Sunday, April 25, 2010

Latino Writers Collective Brings Noted Writer and Activist to Kansas City

An Evening with Luis J. Rodriguez

Thursday, April 29, 2010
6:30pm @ Plaza Branch
RSVP now!

The Cuarta Página (Fourth Page) Reading Series will feature renowned writer and activist, Luis J. Rodriguez. Designed to showcase the work of Latino writers and provide role models for local youth, Cuarta Página is coordinated by the Latino Writers Collective.

The series will bring in nationally known poet, memoirist, and fiction writer, Luis J. Rodriguez, at 6:30 p.m., Thursday, April 29, to the Kansas City Library’s Plaza Branch, 4801 Main., for a reception (before the reading at 6:00 p.m.), reading, and book signing.
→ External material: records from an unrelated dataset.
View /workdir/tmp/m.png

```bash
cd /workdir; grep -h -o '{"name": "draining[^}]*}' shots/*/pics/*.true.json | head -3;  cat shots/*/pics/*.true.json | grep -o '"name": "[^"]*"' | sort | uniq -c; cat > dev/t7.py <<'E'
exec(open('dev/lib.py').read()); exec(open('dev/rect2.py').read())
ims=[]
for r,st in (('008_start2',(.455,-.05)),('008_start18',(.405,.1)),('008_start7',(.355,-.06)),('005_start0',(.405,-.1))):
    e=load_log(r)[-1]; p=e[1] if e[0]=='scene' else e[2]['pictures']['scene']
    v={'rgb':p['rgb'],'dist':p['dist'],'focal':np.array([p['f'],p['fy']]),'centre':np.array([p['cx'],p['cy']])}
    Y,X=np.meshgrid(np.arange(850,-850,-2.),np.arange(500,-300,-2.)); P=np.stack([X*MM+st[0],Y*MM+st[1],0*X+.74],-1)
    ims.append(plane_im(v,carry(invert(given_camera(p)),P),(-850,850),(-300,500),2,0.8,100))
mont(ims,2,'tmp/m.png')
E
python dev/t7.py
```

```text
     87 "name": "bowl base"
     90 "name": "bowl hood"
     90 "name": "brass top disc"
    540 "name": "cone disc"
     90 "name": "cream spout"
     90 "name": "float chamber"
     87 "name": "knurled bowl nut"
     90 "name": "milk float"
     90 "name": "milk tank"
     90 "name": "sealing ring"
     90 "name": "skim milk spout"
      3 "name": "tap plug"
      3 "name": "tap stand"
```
Luis J. Rodriguez is convinced that a writer can change the world. It was through education and the power of words that Rodriguez made his own way out of poverty and despair in the barrio of East LA, breaking free from years of violence as an active gang member. Achieving success as an award-winning Chicano poet, he was sure the streets would haunt him no more — until his young son joined a gang himself. Rodriguez fought for his child by telling his own story in the bestseller Always Running: La Vida Loca, Gang Days in L.A., a vivid memoir that explores the motivation of gang life and cautions against the death and destruction that inevitably claim its participants. Always Running earned a Carl Sandburg Literary Award and was designated a New York Times Notable Book; it has also been named by the American Library Association as one of the nation’s 100 most censored books. The Los Angeles Times Book Review says, Rodriguez is a relentless truth-teller, an authentic visionary, a man of profound compassion… he never allows us to forget that the rescue of young people is also ‘a spiritual quest.’” He was recently featured on NBC Nightly News as a newsmaker making a difference. (Links to videos below.)

http://www.msnbc.msn.com/id/3032619/ns/nightly_news-latest/#34661781

http://www.msnbc.msn.com/id/3032619/ns/nightly_news-latest/#34661936

http://www.msnbc.msn.com/id/3032619/ns/nightly_news-latest/#34661970

Rodriguez is the author of several collections of poetry, most recently My Nature is Hunger: New and Selected Poems 1989-2004 (Curbstone Press). His poetry has won a Poetry Center Book Award and a PEN/Josephine Miles Literary Award, among others. His bilingual books for children, America Is Her Name and It Doesn't Have To Be This Way: A Barrio Story, have won several awards including a Patterson Young Adult Book Award and a Parent’s Choice Book Award. He is also the author of Hearts and Hands: Creating Community in Violent Times and a novel, Music of the Mill. He has also received a Lila Wallace-Reader’s Digest Writers’ Award, a Lannan Fellowship for Poetry, a Hispanic Heritage Award for Literature, a California Arts Council fellowship and several Illinois Arts Council fellowships. He was one of 50 leaders worldwide selected as “Unsung Heroes of Compassion,” presented by the Dalai Lama. Co-founder of Chicago’s Guild Complex, one of the largest literary arts organizations in the Midwest; Rock a Mole (rhymes with guacamole) Productions which produces music and art festivals, CDs and film; Youth Struggling for Survival, a Chicago-based non-profit community group working with gang and non-gang youth, and the small poetry publishing house Tia Chucha Press, part of Tia Chucha's Café & Centro Cultural—a bookstore, coffee shop, art gallery, performance space, and workshop center in Los Angeles, Rodriguez is currently working on a new memoir, titled, A Borrowing of Bones: A Writer's Odyssey through Love, Addictions, Revolution, and Healing due in late 2010/early 2011.

Seating for this event is limited and reservations are required. RSVP now!

The series is co-sponsored by BkMk Press, Guadalupe Centers, Inc., Kansas City Public Library, Kansas City Hispanic News, Kansas Hispanic & Latino American Affairs Commission, Letras Latinas, Mattie Rhodes Latino Cultural Arts Division, Park University, Rockhurst University, and The Writers Place. The series is made possible in part by funding from the Missouri Arts Council, a state agency.